Tuberculosis death prediction calculator for prospective use at diagnosis in resource-constrained programme settings: a statewide cohort study

Por: Shanmugasundaram · S. · Shewade · H. D. · Srinivasan · R. · Frederick · A. · Sabarinathan · R. · Harish · P. · Balu · D. · Melfha · J. M. · Gayathri · K. · Vijayaprabha · R. · Jeyakumar · A. · Kabir · D. · Eraivan · M. · Bhatnagar · T. · Murhekar · M. V.
Objectives

To develop predictive models for early and overall tuberculosis (TB) deaths for prospective use at TB diagnosis in resource-constrained TB programme settings.

Design

Statewide cohort study using routinely captured secondary data.

Setting

With the majority of TB deaths being early (within 2 months), India’s TB programme’s information management system (Ni-kshay)-dependent death prediction models (using age, gender, TB site, previous treatment, microbiological confirmation, HIV, diabetes and bank account availability) are not feasible for prospective use, as few variables are captured at diagnosis. Utilising routinely captured triage variables for severe illness at diagnosis (body mass index, pedal oedema, respiratory rate, oxygen saturation and ability to stand without support) from an ongoing statewide and state-specific differentiated TB care initiative to reduce TB deaths in Tamil Nadu state (southern India, 80 million population with 0.1 million annual notifications), robust models for prospective use were developed.

Participants

Adults (aged ≥15 years) with TB (not known to be drug-resistant at diagnosis) that were notified from public facilities of Tamil Nadu from July 2022 to June 2023.

Outcome measures

Early and overall (within 12 months of notification) TB deaths.

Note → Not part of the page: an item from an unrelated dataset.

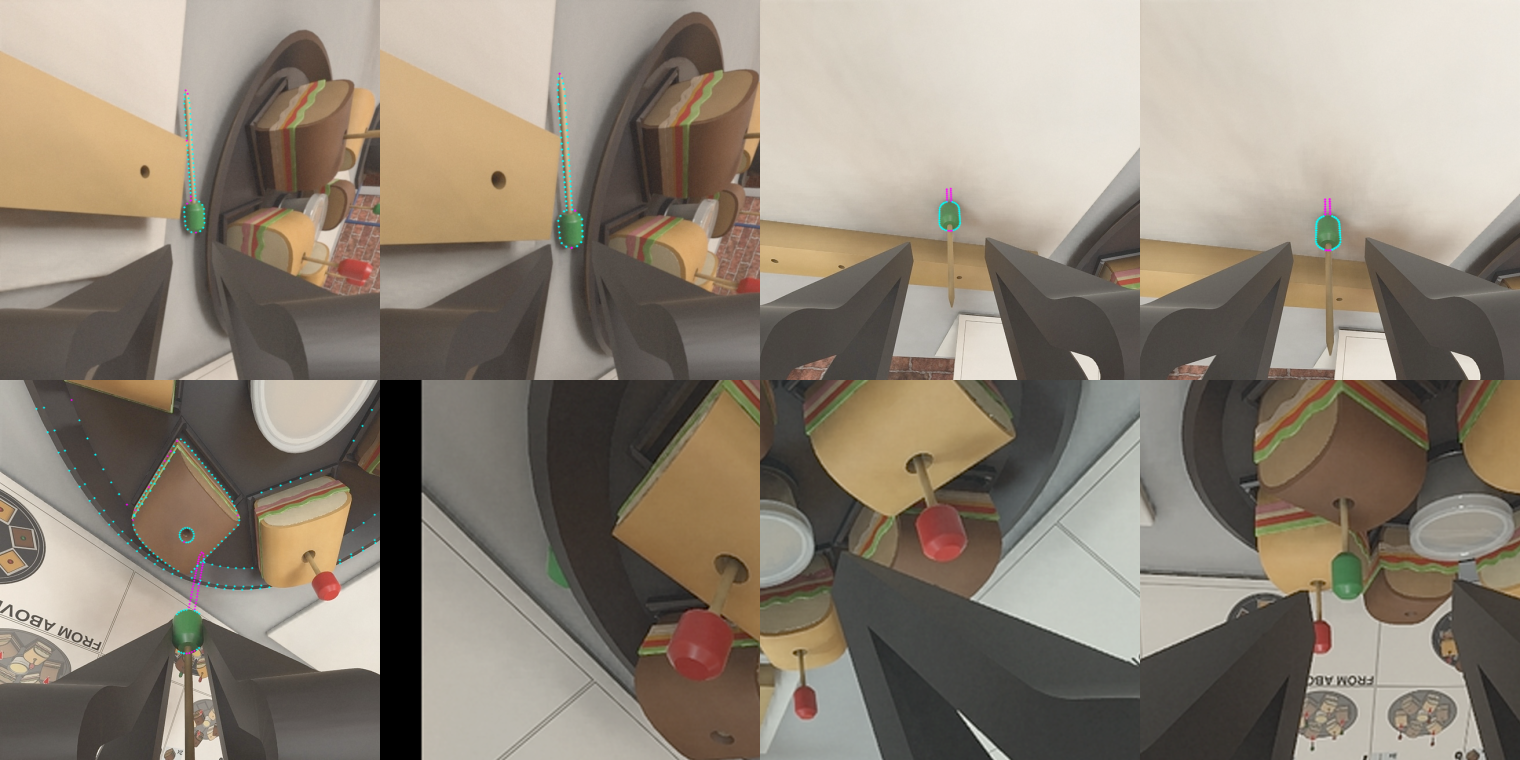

Area under the receiver operating characteristic curve (AUC) was used to assess accuracy of models built using modified Poisson regression.

Results

Among 55 971 adults, the overall death rate was 7.4%, and 67.9% of the deaths were early. In predicting overall deaths, accuracy of the model using all Ni-kshay variables (AUC 0.716 (95% CI 0.707 to 0.725)) was as good as the model using triage variables for severe illness only (AUC 0.701 (95% CI 0.691 to 0.711)). To the latter, adding potentially capturable Ni-kshay variables at diagnosis (age, gender, TB site, previous treatment and microbiological confirmation) significantly improved model accuracy (AUC 0.754 (95% CI 0.745 to 0.763)). Further addition of remaining Ni-kshay variables did not improve accuracy significantly. Death prediction equations were generated for these models.

Conclusion

Simple and easily measurable triage variables for severe illness should be routinely captured at TB diagnosis. A death prediction calculator (http://44.208.93.99/) based on these variables (specifically triage variables for severe illness combined with age, gender, TB site, previous treatment and microbiological confirmation) may be used by Indian states and high TB burden countries seeking scalable, data-driven interventions to reduce TB deaths.